Legal Costs / Conveyancing
A solicitor or licensed conveyancer will sort out the legal aspects of reassigning the ownership of a property on your behalf. Get an estimate from a few solicitors before making your decision, as the fee can be quite high.

Stamp Duty
Stamp duty is a government tax that you must pay when you buy a property. It is based on the purchase price and is calculated as follows:

up to £120,000 - 0%
£120,001 - £250,000 - 1%
£250,001 - £500,000 - 3%
£500,001+ - 4%

Arrangement Fee
The mortgage provider will charge you a fee for administering a mortgage, some lenders will include this fee within the mortgage loan. The cost depends the lender and the mortgage offer. Sometimes the cost is linked to the size of the mortgage.

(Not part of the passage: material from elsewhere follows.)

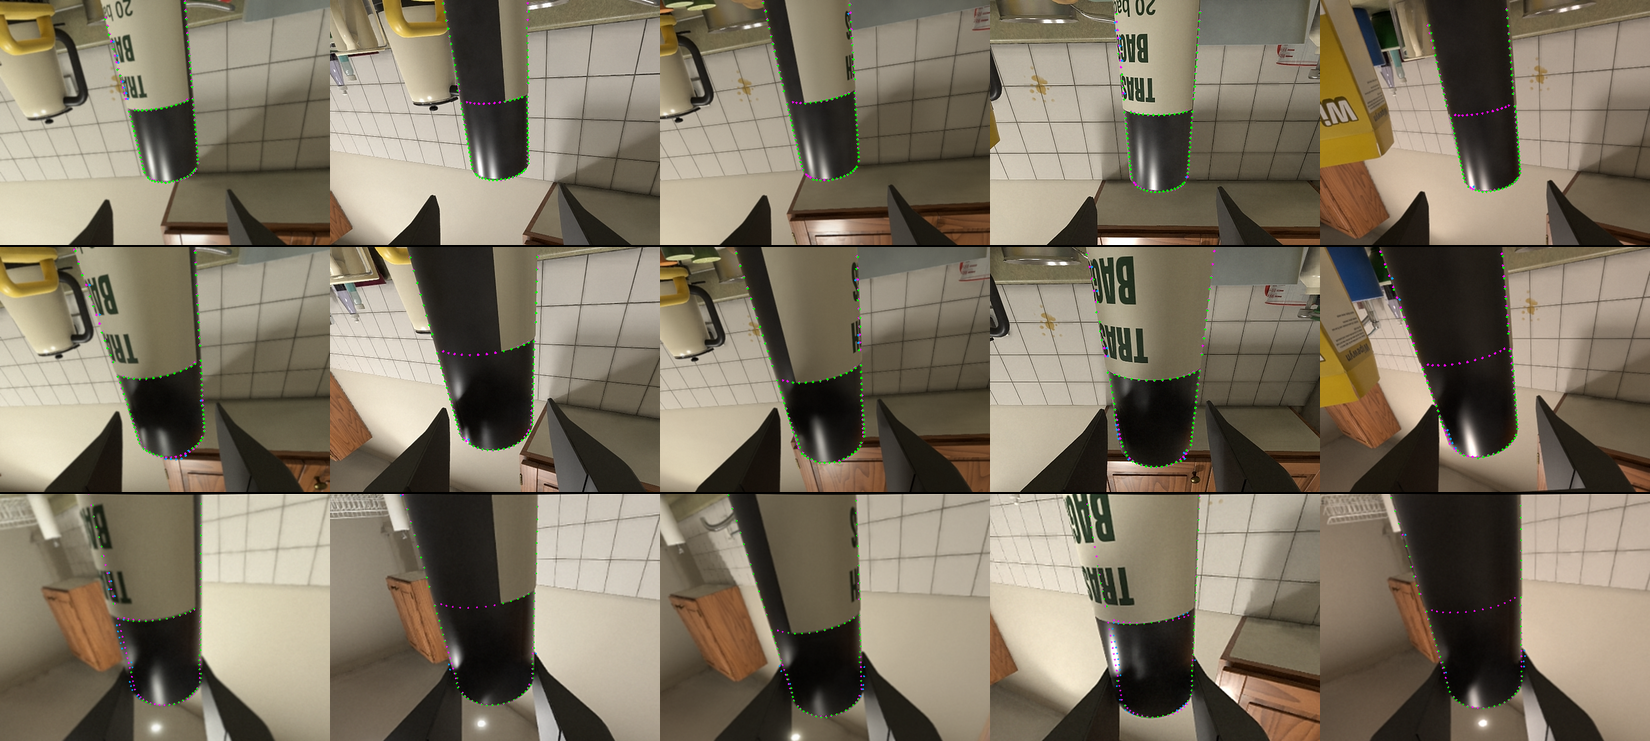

Mortgage Indemnity Guarantee
If you are borrowing a high percentage of the cost of the property, your mortgage lender will require you to pay for a Mortgage Indemnity Guarantee. The Mortgage Indemnity Guarantee protects the lender from costs incurred if the property needs to repossessed because of arrears, and is often compulsory if your loan has a high LTV ratio (i.e. you have not paid much deposit).

Insurance
It's essential that you take out Buildings Insurance - this covers your property against damage due to unexpected events. It will be a requirement of your mortgage that you take out this type of insurance. You will also need contents insurance to cover theft, fire, damage etc, but your mortgage doesn't depend on this. You should also consider taking out mortgage payment protection insurance - this protects your monthly mortgage payments in case you are unable to work due to unemployment, sickness or redundancy.

Life Insurance
Most mortgage providers insist that you take out some form of Life Insurance so that your mortgage will be paid off in the event of your death.